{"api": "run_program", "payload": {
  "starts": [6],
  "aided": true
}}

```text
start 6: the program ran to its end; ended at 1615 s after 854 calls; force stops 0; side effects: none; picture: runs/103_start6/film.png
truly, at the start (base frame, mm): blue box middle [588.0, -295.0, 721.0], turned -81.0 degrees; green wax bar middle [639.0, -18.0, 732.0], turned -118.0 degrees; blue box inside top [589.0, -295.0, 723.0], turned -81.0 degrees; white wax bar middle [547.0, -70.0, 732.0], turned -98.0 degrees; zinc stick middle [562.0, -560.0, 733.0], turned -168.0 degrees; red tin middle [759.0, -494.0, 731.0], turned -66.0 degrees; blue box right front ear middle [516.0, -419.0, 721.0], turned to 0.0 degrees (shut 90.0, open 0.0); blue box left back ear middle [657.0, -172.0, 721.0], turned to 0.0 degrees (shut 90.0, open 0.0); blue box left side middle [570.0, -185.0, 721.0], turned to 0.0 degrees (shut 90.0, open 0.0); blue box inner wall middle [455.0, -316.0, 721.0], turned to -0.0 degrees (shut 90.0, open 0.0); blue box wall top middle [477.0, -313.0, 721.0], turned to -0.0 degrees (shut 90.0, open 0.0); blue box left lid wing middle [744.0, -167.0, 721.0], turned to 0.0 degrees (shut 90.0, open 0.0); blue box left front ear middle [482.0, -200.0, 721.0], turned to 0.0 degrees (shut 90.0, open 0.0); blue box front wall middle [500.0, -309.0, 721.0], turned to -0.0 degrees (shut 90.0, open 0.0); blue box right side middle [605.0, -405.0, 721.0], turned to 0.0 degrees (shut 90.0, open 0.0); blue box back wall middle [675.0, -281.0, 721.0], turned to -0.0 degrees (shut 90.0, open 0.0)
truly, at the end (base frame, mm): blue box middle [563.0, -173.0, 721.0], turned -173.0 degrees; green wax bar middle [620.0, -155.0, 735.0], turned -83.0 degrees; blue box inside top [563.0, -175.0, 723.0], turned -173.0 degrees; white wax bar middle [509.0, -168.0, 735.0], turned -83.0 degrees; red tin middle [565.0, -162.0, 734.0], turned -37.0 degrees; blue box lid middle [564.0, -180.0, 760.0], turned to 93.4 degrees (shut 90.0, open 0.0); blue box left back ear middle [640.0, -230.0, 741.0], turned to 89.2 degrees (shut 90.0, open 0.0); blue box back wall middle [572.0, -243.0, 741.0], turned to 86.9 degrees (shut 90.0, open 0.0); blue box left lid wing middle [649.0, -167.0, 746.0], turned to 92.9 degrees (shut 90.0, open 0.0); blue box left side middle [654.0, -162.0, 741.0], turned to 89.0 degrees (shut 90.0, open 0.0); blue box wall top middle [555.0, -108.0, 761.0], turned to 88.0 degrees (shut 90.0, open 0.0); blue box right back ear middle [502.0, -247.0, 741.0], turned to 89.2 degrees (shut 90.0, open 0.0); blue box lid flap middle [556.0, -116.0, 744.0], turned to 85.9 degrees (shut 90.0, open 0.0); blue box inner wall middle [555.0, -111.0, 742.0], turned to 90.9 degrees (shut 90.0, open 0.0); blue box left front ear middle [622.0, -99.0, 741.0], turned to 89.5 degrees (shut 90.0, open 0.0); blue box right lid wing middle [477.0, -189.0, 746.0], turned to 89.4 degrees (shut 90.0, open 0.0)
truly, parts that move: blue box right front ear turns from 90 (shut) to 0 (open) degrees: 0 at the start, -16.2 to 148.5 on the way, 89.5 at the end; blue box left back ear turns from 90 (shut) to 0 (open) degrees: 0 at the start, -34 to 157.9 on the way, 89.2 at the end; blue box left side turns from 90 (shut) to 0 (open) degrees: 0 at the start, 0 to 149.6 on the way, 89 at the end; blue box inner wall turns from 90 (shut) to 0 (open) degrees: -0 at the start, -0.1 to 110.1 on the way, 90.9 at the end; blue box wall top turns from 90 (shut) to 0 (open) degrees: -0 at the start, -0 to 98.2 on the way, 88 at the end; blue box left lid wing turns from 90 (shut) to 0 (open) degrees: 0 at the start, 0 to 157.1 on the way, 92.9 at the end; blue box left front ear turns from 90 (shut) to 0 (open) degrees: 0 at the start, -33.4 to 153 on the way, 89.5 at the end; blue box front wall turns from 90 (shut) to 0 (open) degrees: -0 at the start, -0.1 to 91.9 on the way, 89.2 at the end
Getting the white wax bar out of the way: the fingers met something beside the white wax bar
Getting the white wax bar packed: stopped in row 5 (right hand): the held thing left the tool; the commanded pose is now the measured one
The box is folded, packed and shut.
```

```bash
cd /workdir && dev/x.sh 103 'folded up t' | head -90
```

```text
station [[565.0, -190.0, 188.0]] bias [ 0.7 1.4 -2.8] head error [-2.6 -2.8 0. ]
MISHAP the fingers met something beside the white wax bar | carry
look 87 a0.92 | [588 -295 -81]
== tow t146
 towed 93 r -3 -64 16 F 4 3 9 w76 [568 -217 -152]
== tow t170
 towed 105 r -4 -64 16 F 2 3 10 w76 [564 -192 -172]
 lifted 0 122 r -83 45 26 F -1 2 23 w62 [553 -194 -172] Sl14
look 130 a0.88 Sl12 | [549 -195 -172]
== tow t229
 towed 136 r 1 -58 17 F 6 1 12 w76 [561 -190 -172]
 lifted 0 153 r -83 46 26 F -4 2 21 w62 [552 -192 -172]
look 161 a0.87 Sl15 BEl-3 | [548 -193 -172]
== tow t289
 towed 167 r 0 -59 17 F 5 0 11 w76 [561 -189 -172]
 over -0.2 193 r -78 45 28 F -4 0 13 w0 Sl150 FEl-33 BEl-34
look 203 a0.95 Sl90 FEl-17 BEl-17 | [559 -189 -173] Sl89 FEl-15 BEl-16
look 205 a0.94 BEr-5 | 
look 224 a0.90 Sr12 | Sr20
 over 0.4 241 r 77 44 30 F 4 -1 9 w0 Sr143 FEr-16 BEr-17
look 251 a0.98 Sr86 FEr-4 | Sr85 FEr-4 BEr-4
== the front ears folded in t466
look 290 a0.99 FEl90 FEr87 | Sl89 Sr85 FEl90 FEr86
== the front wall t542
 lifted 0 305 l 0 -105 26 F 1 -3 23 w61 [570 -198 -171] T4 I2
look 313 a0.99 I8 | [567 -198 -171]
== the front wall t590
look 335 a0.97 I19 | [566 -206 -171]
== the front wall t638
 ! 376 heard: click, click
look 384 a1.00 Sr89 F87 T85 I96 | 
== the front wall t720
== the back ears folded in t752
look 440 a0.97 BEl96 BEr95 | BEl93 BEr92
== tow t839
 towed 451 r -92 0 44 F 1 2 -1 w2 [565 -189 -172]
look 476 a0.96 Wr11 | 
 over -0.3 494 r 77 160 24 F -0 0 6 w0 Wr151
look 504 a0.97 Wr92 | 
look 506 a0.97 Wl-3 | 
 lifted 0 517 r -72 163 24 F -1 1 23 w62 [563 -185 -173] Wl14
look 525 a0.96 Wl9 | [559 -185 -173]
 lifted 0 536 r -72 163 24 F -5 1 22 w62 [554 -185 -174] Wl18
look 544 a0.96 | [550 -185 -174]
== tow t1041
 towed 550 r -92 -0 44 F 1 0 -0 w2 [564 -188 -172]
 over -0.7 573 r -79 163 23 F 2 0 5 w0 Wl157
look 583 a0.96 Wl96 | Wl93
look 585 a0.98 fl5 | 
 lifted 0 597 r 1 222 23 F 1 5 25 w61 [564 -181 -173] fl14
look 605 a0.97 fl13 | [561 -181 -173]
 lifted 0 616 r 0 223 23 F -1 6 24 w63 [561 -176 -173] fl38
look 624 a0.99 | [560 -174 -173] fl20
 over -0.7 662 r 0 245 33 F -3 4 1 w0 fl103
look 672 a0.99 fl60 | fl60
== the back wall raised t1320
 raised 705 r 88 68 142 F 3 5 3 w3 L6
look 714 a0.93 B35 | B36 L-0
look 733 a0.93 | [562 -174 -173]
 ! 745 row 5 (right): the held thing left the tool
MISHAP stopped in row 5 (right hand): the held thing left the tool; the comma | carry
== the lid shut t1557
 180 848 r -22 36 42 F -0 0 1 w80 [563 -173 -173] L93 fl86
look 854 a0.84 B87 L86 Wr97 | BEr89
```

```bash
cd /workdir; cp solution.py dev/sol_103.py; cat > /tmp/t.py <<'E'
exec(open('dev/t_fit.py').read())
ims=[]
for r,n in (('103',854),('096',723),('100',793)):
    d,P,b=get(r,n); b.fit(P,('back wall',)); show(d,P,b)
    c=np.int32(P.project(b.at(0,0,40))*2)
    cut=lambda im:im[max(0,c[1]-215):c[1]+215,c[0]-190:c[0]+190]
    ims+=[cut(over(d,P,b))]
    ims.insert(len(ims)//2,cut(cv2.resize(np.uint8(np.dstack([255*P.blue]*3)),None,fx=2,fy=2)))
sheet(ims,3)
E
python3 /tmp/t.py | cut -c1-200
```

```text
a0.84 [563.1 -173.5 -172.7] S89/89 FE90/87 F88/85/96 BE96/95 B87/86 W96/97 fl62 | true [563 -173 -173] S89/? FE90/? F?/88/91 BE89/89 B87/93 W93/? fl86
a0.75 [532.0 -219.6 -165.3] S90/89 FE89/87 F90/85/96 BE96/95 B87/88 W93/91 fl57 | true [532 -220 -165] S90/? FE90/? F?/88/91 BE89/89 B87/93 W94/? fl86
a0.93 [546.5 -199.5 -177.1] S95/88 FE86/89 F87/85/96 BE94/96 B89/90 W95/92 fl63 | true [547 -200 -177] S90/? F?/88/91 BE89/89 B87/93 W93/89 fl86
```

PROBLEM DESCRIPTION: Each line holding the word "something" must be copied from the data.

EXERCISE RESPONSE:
Getting the white wax bar out of the way: the fingers met something beside the white wax bar
MISHAP the fingers met something beside the white wax bar | carry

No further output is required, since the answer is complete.